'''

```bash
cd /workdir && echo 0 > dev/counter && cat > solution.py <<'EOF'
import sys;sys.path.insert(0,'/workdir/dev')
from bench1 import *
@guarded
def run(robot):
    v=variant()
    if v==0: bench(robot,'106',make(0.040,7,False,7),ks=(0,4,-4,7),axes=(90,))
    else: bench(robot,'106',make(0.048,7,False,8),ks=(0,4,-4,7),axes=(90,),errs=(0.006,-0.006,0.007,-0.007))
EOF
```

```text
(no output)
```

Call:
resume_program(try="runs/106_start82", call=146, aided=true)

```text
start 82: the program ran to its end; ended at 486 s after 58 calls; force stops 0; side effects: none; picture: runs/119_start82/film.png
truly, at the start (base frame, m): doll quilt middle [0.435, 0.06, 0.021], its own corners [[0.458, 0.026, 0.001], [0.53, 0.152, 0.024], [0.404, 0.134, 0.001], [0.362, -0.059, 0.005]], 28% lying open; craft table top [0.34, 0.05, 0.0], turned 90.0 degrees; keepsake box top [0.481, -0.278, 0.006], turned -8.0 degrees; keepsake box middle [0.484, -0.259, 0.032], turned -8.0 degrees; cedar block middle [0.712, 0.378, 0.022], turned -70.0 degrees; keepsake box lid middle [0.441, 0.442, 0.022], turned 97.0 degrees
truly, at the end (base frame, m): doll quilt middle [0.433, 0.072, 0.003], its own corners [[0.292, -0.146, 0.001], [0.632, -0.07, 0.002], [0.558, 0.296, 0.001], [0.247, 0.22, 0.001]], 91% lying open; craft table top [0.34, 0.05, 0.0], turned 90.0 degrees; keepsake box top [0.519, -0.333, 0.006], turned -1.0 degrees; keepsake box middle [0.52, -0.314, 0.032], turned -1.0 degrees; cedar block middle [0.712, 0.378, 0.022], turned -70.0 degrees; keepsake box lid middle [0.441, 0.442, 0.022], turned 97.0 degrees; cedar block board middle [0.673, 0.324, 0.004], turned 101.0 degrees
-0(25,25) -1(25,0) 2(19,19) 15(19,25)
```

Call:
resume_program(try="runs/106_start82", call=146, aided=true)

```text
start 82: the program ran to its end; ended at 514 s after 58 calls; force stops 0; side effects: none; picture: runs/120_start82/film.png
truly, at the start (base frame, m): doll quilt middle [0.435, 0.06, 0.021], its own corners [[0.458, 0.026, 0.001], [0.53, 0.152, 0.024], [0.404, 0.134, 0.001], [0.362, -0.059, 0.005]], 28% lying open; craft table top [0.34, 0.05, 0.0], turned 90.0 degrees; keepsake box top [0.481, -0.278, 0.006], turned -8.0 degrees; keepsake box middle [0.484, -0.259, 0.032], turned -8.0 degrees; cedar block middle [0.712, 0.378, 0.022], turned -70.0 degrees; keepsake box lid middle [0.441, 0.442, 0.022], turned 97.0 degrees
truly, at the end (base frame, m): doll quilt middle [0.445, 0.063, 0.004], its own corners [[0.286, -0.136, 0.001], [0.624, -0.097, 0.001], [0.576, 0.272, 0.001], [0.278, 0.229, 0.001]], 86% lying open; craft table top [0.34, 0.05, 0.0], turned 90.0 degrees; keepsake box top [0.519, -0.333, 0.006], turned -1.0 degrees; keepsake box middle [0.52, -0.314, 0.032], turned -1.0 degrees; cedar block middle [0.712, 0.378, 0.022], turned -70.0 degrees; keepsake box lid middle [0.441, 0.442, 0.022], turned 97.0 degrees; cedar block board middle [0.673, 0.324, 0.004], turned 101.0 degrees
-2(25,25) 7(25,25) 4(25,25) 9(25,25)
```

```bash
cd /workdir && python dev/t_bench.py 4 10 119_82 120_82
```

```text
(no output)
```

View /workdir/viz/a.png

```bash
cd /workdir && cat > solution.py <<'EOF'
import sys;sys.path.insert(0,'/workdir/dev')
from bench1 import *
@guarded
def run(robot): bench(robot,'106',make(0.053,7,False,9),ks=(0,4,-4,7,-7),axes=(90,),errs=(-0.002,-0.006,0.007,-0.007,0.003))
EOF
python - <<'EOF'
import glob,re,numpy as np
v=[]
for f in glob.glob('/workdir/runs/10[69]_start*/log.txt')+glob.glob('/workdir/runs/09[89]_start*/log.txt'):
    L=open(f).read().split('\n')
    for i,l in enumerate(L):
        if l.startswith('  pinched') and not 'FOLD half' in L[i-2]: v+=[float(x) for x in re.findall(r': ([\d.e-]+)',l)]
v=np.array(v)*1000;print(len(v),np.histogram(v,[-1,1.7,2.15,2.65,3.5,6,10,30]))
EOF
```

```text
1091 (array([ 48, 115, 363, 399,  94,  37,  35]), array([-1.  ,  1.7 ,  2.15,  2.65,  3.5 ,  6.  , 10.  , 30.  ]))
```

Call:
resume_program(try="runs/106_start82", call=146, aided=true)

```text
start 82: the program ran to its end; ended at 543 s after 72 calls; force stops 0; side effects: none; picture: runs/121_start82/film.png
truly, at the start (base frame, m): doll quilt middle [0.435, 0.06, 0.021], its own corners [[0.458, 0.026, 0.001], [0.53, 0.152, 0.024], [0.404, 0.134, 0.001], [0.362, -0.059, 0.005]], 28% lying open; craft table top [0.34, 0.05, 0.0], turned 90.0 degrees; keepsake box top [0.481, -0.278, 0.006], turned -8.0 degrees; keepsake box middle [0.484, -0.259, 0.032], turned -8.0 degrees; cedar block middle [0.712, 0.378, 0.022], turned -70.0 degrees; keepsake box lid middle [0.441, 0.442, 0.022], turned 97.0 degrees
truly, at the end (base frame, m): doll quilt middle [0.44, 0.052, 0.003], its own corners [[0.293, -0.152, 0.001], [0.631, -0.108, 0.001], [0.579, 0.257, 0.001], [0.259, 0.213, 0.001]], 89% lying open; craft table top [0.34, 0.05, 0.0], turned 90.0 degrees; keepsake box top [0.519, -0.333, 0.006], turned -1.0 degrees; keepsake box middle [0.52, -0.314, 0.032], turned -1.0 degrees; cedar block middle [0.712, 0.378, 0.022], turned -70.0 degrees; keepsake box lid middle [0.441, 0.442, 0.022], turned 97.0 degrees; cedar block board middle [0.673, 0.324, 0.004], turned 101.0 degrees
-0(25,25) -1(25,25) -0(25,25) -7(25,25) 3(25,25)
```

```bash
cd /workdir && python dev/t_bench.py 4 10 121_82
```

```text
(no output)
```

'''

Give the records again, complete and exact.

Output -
```bash
cd /workdir && echo 0 > dev/counter && cat > solution.py <<'EOF'
import sys;sys.path.insert(0,'/workdir/dev')
from bench1 import *
@guarded
def run(robot):
    v=variant()
    if v==0: bench(robot,'106',make(0.040,7,False,7),ks=(0,4,-4,7),axes=(90,))
    else: bench(robot,'106',make(0.048,7,False,8),ks=(0,4,-4,7),axes=(90,),errs=(0.006,-0.006,0.007,-0.007))
EOF
```

```text
(no output)
```

Call:
resume_program(try="runs/106_start82", call=146, aided=true)

```text
start 82: the program ran to its end; ended at 486 s after 58 calls; force stops 0; side effects: none; picture: runs/119_start82/film.png
truly, at the start (base frame, m): doll quilt middle [0.435, 0.06, 0.021], its own corners [[0.458, 0.026, 0.001], [0.53, 0.152, 0.024], [0.404, 0.134, 0.001], [0.362, -0.059, 0.005]], 28% lying open; craft table top [0.34, 0.05, 0.0], turned 90.0 degrees; keepsake box top [0.481, -0.278, 0.006], turned -8.0 degrees; keepsake box middle [0.484, -0.259, 0.032], turned -8.0 degrees; cedar block middle [0.712, 0.378, 0.022], turned -70.0 degrees; keepsake box lid middle [0.441, 0.442, 0.022], turned 97.0 degrees
truly, at the end (base frame, m): doll quilt middle [0.433, 0.072, 0.003], its own corners [[0.292, -0.146, 0.001], [0.632, -0.07, 0.002], [0.558, 0.296, 0.001], [0.247, 0.22, 0.001]], 91% lying open; craft table top [0.34, 0.05, 0.0], turned 90.0 degrees; keepsake box top [0.519, -0.333, 0.006], turned -1.0 degrees; keepsake box middle [0.52, -0.314, 0.032], turned -1.0 degrees; cedar block middle [0.712, 0.378, 0.022], turned -70.0 degrees; keepsake box lid middle [0.441, 0.442, 0.022], turned 97.0 degrees; cedar block board middle [0.673, 0.324, 0.004], turned 101.0 degrees
-0(25,25) -1(25,0) 2(19,19) 15(19,25)
```

Call:
resume_program(try="runs/106_start82", call=146, aided=true)

```text
start 82: the program ran to its end; ended at 514 s after 58 calls; force stops 0; side effects: none; picture: runs/120_start82/film.png
truly, at the start (base frame, m): doll quilt middle [0.435, 0.06, 0.021], its own corners [[0.458, 0.026, 0.001], [0.53, 0.152, 0.024], [0.404, 0.134, 0.001], [0.362, -0.059, 0.005]], 28% lying open; craft table top [0.34, 0.05, 0.0], turned 90.0 degrees; keepsake box top [0.481, -0.278, 0.006], turned -8.0 degrees; keepsake box middle [0.484, -0.259, 0.032], turned -8.0 degrees; cedar block middle [0.712, 0.378, 0.022], turned -70.0 degrees; keepsake box lid middle [0.441, 0.442, 0.022], turned 97.0 degrees
truly, at the end (base frame, m): doll quilt middle [0.445, 0.063, 0.004], its own corners [[0.286, -0.136, 0.001], [0.624, -0.097, 0.001], [0.576, 0.272, 0.001], [0.278, 0.229, 0.001]], 86% lying open; craft table top [0.34, 0.05, 0.0], turned 90.0 degrees; keepsake box top [0.519, -0.333, 0.006], turned -1.0 degrees; keepsake box middle [0.52, -0.314, 0.032], turned -1.0 degrees; cedar block middle [0.712, 0.378, 0.022], turned -70.0 degrees; keepsake box lid middle [0.441, 0.442, 0.022], turned 97.0 degrees; cedar block board middle [0.673, 0.324, 0.004], turned 101.0 degrees
-2(25,25) 7(25,25) 4(25,25) 9(25,25)
```

```bash
cd /workdir && python dev/t_bench.py 4 10 119_82 120_82
```

```text
(no output)
```

View /workdir/viz/a.png

```bash
cd /workdir && cat > solution.py <<'EOF'
import sys;sys.path.insert(0,'/workdir/dev')
from bench1 import *
@guarded
def run(robot): bench(robot,'106',make(0.053,7,False,9),ks=(0,4,-4,7,-7),axes=(90,),errs=(-0.002,-0.006,0.007,-0.007,0.003))
EOF
python - <<'EOF'
import glob,re,numpy as np
v=[]
for f in glob.glob('/workdir/runs/10[69]_start*/log.txt')+glob.glob('/workdir/runs/09[89]_start*/log.txt'):
    L=open(f).read().split('\n')
    for i,l in enumerate(L):
        if l.startswith('  pinched') and not 'FOLD half' in L[i-2]: v+=[float(x) for x in re.findall(r': ([\d.e-]+)',l)]
v=np.array(v)*1000;print(len(v),np.histogram(v,[-1,1.7,2.15,2.65,3.5,6,10,30]))
EOF
```

```text
1091 (array([ 48, 115, 363, 399,  94,  37,  35]), array([-1.  ,  1.7 ,  2.15,  2.65,  3.5 ,  6.  , 10.  , 30.  ]))
```

Call:
resume_program(try="runs/106_start82", call=146, aided=true)

```text
start 82: the program ran to its end; ended at 543 s after 72 calls; force stops 0; side effects: none; picture: runs/121_start82/film.png
truly, at the start (base frame, m): doll quilt middle [0.435, 0.06, 0.021], its own corners [[0.458, 0.026, 0.001], [0.53, 0.152, 0.024], [0.404, 0.134, 0.001], [0.362, -0.059, 0.005]], 28% lying open; craft table top [0.34, 0.05, 0.0], turned 90.0 degrees; keepsake box top [0.481, -0.278, 0.006], turned -8.0 degrees; keepsake box middle [0.484, -0.259, 0.032], turned -8.0 degrees; cedar block middle [0.712, 0.378, 0.022], turned -70.0 degrees; keepsake box lid middle [0.441, 0.442, 0.022], turned 97.0 degrees
truly, at the end (base frame, m): doll quilt middle [0.44, 0.052, 0.003], its own corners [[0.293, -0.152, 0.001], [0.631, -0.108, 0.001], [0.579, 0.257, 0.001], [0.259, 0.213, 0.001]], 89% lying open; craft table top [0.34, 0.05, 0.0], turned 90.0 degrees; keepsake box top [0.519, -0.333, 0.006], turned -1.0 degrees; keepsake box middle [0.52, -0.314, 0.032], turned -1.0 degrees; cedar block middle [0.712, 0.378, 0.022], turned -70.0 degrees; keepsake box lid middle [0.441, 0.442, 0.022], turned 97.0 degrees; cedar block board middle [0.673, 0.324, 0.004], turned 101.0 degrees
-0(25,25) -1(25,25) -0(25,25) -7(25,25) 3(25,25)
```

```bash
cd /workdir && python dev/t_bench.py 4 10 121_82
```

```text
(no output)
```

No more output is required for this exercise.